Esempio semplice: è il 5 luglio e scegliete di leggere un libro. Iniziate a leggere e scoprite che la storia è ambientata nel 5 luglio 1967?
A me capita spesso. Forse perché difficilmente, prima di leggere un romanzo, mi informo sui dettagli della trama. Preferisco sempre recuperare informazioni sullo scrittore.
Quindi mi capita spesso di vivere delle situazioni insieme ai protagonisti delle storie dei libri ed è successo anche questa volta.

Ho avuto la sfortuna di trascorrere più di un mese in ospedale tra aprile e maggio e, per ingannare il tempo soprattutto di notte, mi sono portata alcuni libri da leggere.
Mi chiamo Lucy Barton di Elizabeth Strout è il primo che ho deciso di leggere e la casualità ha voluto che fosse ambientato proprio in ospedale.
Praticamente io e Lucy abbiamo vissuto lo stesso ambiente, contemporaneamente.

TRAMA
In una stanza di ospedale nel cuore di Manhattan, davanti allo scintillio del grattacielo Chrysler che si staglia oltre la finestra, per cinque giorni e cinque notti due donne parlano con intensità. Non si vedono da molti anni, ma il flusso delle parole sembra poter cancellare il tempo e coprire l'assordante rumore del non detto. In quella stanza d'ospedale, per cinque giorni e cinque notti, le due donne non sono altro che la cosa più antica e pericolosa e struggente: una madre e una figlia che ricordano di amarsi.

In questa storia, la nostra protagonista ha subìto un intervento chirurgico apparentemente molto semplice, dal momento che si trattava di un'appendicectomia, al quale però è seguita una brutta infezione che l'ha costretta a restare ricoverata in ospedale per un tempo che non era stato previsto prima dell'operazione.
La narrazione inizia con l'incontro tra Lucy e sua madre. Ad un certo punto, infatti, Lucy si sveglia sul suo letto di ospedale e seduta accanto a lei c'è sua madre, che l'ha raggiunta dall'Illinois dopo numerosi anni di silenzio totale.
La prima sensazione che abbiamo, quando iniziamo a leggere questa storia, è un senso di disagio forte che deriva, da un lato, dall'insofferenza della protagonista che non vede l'ora di lasciare l'ospedale per stare bene e per riabbracciare le sue bambine, dall'altro, dal disagio e dall'imbarazzo che derivano da questo incontro non previsto.

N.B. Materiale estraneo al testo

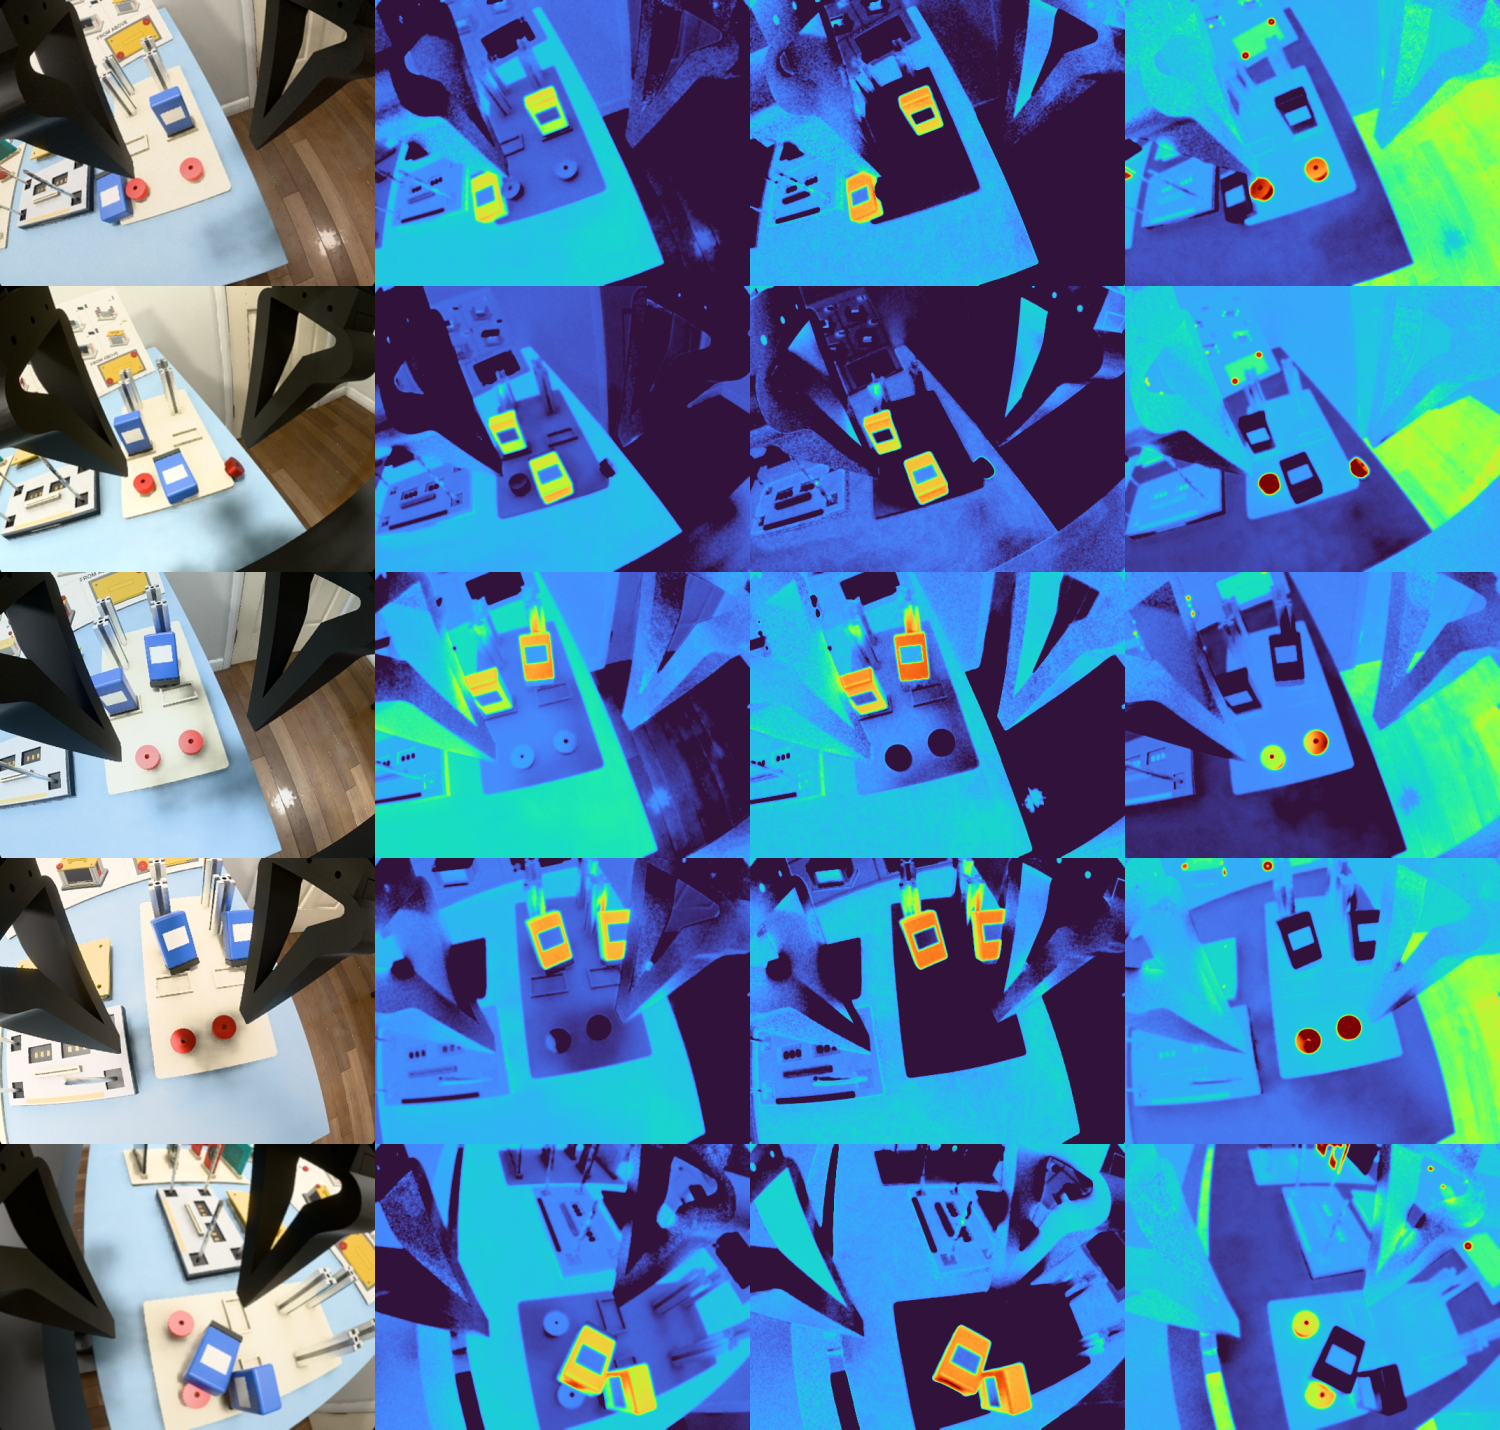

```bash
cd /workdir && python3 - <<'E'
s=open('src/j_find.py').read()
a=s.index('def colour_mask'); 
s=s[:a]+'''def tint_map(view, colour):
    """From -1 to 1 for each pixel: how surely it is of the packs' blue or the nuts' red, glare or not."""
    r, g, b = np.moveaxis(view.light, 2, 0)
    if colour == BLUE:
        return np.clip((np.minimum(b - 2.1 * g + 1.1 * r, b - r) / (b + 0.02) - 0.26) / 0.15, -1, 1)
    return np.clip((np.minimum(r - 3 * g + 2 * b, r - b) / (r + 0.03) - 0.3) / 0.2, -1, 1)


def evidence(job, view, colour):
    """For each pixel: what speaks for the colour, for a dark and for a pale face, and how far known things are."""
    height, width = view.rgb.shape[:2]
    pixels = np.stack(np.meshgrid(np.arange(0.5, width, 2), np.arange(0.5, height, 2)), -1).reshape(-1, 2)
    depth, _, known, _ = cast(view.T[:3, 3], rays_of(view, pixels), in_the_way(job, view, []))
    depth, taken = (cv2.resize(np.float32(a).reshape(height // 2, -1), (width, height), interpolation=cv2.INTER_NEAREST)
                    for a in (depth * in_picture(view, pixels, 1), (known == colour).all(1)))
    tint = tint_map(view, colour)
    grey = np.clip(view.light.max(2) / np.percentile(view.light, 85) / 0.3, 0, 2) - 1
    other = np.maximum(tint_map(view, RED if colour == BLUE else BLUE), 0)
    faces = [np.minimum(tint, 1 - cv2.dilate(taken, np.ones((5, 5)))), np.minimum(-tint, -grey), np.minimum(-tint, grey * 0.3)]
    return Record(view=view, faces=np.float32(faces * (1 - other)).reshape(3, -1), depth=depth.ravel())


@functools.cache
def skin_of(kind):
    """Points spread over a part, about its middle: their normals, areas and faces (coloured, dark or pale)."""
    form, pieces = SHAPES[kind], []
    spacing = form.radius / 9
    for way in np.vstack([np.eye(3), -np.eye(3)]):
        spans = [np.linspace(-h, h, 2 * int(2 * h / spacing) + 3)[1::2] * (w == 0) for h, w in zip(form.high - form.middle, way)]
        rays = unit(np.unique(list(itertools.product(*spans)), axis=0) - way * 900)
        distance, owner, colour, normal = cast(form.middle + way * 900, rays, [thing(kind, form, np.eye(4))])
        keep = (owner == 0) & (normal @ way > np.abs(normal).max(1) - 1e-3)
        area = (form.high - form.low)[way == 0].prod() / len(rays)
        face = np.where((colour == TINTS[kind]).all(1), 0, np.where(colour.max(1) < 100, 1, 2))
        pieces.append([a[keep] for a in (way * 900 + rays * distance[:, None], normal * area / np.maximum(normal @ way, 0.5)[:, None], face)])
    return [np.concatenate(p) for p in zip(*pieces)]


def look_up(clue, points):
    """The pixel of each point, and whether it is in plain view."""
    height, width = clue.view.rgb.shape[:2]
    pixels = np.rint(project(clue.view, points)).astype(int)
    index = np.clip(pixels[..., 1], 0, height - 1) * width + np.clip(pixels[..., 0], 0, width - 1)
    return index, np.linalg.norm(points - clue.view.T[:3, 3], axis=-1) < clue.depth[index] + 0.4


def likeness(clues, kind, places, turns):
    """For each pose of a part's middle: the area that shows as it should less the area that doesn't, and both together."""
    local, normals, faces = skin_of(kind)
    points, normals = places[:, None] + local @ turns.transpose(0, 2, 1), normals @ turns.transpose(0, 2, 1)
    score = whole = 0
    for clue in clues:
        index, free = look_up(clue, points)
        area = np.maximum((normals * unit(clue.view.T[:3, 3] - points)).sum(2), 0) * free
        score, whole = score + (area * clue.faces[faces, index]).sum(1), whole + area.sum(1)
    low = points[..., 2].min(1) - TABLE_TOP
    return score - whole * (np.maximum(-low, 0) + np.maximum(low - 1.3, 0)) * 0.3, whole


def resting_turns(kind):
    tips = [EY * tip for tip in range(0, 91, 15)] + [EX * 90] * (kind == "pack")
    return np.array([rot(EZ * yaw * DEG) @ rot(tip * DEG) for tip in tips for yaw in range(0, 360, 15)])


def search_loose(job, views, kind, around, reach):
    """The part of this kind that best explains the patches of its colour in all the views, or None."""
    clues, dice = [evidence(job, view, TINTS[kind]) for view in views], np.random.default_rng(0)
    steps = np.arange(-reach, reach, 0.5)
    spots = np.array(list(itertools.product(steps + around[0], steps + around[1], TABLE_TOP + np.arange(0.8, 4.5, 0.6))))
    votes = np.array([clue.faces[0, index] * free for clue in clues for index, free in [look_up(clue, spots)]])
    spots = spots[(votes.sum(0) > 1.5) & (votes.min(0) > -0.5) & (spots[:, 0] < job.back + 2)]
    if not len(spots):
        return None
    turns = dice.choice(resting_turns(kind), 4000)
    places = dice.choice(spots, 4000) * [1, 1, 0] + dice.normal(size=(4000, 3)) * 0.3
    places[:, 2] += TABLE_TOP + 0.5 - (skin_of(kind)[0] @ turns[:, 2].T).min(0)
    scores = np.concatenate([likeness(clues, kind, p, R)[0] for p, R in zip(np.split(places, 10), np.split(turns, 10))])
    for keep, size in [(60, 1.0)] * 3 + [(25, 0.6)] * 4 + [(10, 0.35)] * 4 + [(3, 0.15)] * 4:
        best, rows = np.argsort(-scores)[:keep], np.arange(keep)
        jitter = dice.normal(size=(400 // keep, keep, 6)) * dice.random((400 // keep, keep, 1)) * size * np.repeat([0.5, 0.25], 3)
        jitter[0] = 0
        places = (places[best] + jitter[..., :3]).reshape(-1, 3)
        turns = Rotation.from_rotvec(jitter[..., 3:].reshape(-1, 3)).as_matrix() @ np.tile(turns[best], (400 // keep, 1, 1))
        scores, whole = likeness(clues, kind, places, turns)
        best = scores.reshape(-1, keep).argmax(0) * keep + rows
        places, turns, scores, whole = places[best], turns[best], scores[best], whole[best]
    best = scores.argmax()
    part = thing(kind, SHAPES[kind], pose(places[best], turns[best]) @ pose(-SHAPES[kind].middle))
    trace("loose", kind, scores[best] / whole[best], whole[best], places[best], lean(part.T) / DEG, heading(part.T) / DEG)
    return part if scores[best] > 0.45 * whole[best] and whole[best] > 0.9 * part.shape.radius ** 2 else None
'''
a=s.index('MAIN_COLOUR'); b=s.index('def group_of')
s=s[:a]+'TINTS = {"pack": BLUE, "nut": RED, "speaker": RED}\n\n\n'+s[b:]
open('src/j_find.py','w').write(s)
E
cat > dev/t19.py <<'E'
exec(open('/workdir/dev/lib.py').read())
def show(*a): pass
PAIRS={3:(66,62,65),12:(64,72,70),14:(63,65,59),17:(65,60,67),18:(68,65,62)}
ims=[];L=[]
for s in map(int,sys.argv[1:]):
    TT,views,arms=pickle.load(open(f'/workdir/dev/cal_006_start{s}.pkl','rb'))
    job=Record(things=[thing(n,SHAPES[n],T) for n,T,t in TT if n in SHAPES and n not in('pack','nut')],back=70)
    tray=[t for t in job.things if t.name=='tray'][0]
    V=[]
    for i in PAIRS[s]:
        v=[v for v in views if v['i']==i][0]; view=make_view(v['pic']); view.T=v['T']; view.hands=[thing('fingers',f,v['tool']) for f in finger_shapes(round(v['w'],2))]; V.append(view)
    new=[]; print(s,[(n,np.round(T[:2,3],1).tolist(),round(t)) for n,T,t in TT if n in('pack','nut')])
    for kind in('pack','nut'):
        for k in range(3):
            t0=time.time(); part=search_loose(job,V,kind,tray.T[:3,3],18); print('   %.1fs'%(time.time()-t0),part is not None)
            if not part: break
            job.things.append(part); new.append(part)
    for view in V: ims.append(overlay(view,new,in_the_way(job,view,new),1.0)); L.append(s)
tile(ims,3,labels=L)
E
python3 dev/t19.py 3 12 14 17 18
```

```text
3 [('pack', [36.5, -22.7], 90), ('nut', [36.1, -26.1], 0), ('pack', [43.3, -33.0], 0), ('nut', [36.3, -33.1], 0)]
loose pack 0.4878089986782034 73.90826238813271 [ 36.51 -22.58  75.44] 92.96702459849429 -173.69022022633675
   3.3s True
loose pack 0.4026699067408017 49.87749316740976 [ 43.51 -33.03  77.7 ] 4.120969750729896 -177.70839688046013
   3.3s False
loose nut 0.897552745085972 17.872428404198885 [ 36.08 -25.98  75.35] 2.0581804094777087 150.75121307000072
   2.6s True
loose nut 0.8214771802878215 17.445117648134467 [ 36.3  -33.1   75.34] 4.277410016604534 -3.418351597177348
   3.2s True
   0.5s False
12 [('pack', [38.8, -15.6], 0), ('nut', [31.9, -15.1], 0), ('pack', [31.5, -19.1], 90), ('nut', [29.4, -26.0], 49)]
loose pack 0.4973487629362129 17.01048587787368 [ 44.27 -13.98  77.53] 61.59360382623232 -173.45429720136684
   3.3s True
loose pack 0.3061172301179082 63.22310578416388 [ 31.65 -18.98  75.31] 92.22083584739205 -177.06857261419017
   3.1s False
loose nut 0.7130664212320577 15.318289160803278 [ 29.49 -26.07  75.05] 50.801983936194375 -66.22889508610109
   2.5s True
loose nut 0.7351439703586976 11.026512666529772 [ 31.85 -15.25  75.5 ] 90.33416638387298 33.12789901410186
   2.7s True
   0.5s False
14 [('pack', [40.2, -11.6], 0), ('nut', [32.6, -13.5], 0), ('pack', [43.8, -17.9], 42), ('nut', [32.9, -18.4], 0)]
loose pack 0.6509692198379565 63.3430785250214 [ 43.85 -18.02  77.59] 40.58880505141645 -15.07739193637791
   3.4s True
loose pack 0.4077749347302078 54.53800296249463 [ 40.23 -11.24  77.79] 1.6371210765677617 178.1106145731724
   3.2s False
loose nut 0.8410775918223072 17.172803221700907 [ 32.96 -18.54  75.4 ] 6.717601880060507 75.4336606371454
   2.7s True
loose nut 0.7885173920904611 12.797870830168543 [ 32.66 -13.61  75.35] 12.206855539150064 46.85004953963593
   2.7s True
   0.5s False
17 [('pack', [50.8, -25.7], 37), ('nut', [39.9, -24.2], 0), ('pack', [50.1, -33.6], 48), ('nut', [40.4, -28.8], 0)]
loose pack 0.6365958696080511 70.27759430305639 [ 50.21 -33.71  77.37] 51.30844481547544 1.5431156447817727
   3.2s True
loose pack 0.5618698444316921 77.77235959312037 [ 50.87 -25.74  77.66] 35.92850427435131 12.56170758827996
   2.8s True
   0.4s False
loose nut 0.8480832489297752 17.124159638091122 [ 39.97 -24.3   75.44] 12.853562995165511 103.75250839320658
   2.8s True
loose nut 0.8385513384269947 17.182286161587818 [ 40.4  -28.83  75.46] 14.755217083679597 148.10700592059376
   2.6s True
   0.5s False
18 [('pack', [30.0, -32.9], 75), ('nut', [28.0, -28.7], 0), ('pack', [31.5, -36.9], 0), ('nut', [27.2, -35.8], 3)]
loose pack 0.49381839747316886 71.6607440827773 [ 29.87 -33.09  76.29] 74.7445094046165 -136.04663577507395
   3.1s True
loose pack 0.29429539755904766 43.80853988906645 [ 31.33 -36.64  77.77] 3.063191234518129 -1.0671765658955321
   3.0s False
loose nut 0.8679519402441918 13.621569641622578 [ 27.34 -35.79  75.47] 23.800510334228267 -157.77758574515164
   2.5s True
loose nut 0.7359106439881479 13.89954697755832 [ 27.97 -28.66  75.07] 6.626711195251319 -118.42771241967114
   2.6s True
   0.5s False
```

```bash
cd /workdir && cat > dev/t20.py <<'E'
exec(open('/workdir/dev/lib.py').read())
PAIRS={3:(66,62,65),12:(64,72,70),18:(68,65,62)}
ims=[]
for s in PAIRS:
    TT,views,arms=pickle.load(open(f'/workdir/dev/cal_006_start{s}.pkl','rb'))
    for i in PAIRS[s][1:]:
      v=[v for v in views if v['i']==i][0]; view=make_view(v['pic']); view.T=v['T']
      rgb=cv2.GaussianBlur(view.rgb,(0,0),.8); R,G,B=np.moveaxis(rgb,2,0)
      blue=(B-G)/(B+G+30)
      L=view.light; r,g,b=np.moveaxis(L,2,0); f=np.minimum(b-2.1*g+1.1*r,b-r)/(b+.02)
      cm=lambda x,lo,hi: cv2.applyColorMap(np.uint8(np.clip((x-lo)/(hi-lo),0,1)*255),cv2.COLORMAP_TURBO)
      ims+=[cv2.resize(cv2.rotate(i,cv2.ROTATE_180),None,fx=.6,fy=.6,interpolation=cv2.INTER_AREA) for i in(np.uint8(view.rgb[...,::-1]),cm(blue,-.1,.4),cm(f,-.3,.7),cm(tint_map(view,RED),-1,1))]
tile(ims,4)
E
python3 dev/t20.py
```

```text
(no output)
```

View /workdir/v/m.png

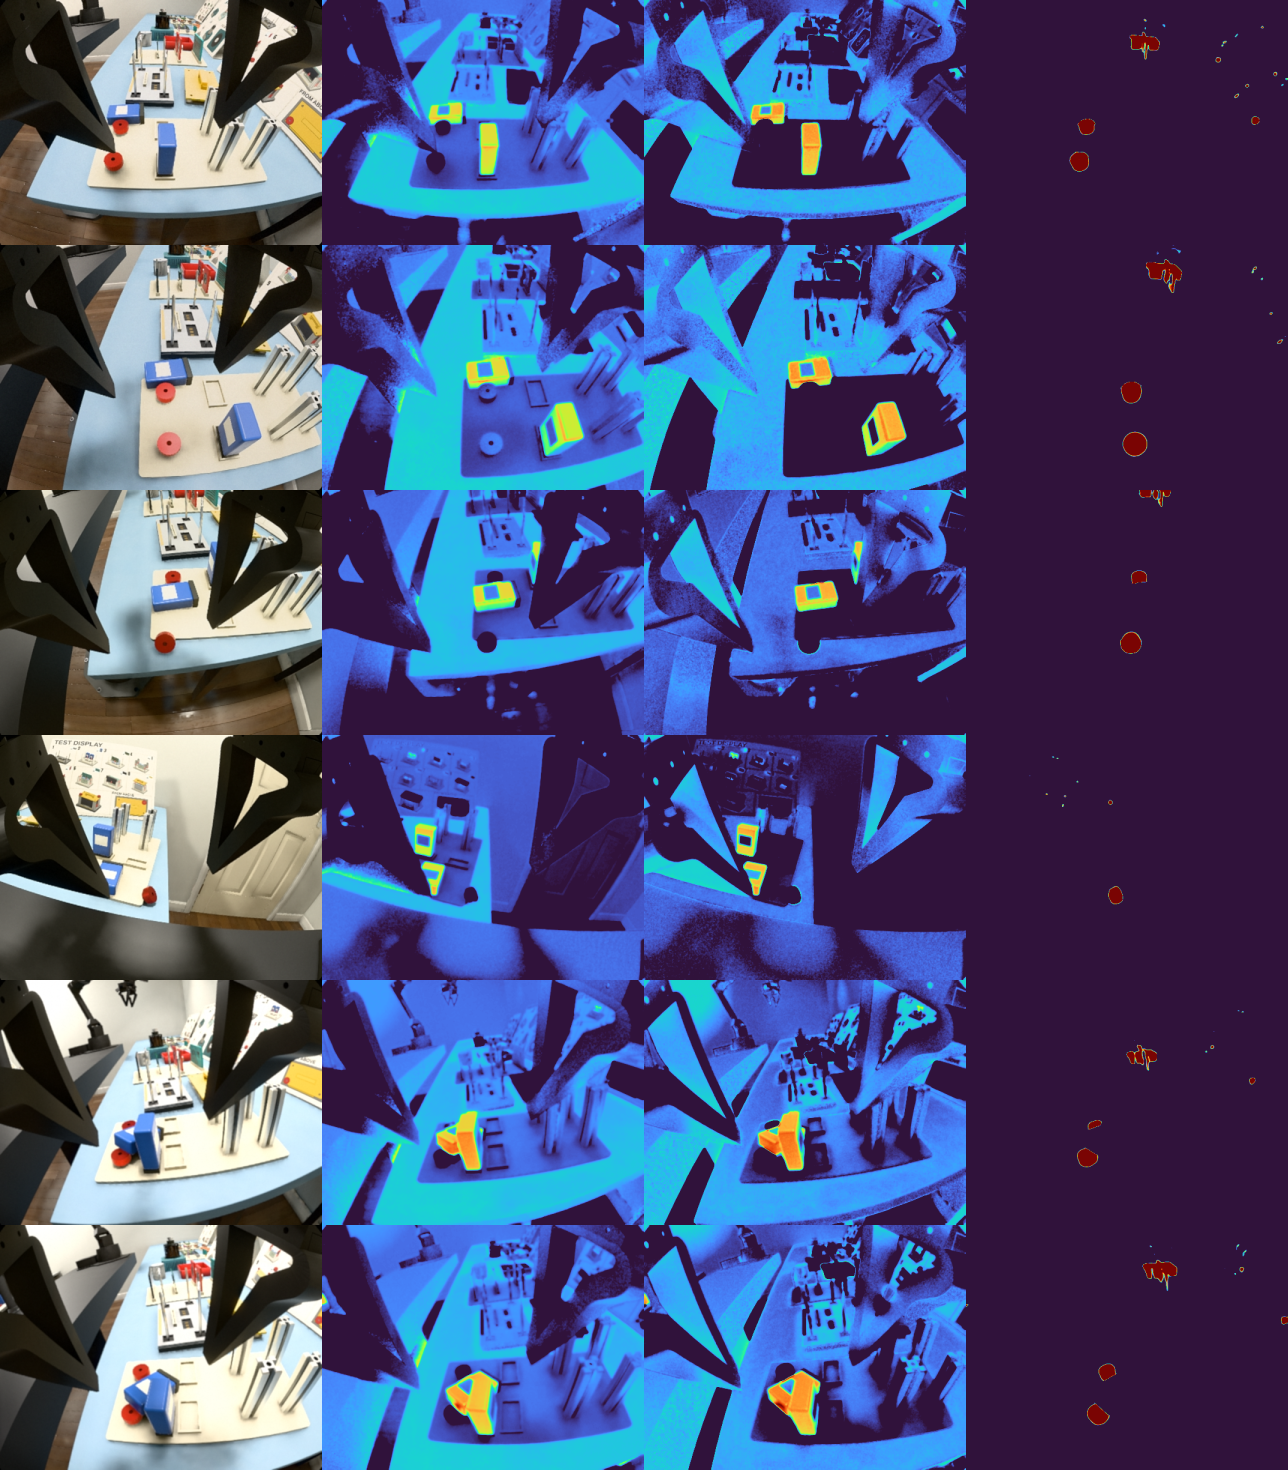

Il libro prosegue spedito, l'imbarazzo iniziale si supera facilmente e le due donne iniziano una conversazione che dura per giorni e che permette un confronto su tanti argomenti taciuti in quegli anni. E riemergono storie su storie che mettono in luce il loro passato, l'infanzia di Lucy e la sua esistenza prima del distacco dalla famiglia. Siamo testimoni anche di numerosi flashback, che come succede nelle conversazioni quotidiane, partono da espedienti incomprensibili e da collegamenti mentali che solo la nostra mente può capire.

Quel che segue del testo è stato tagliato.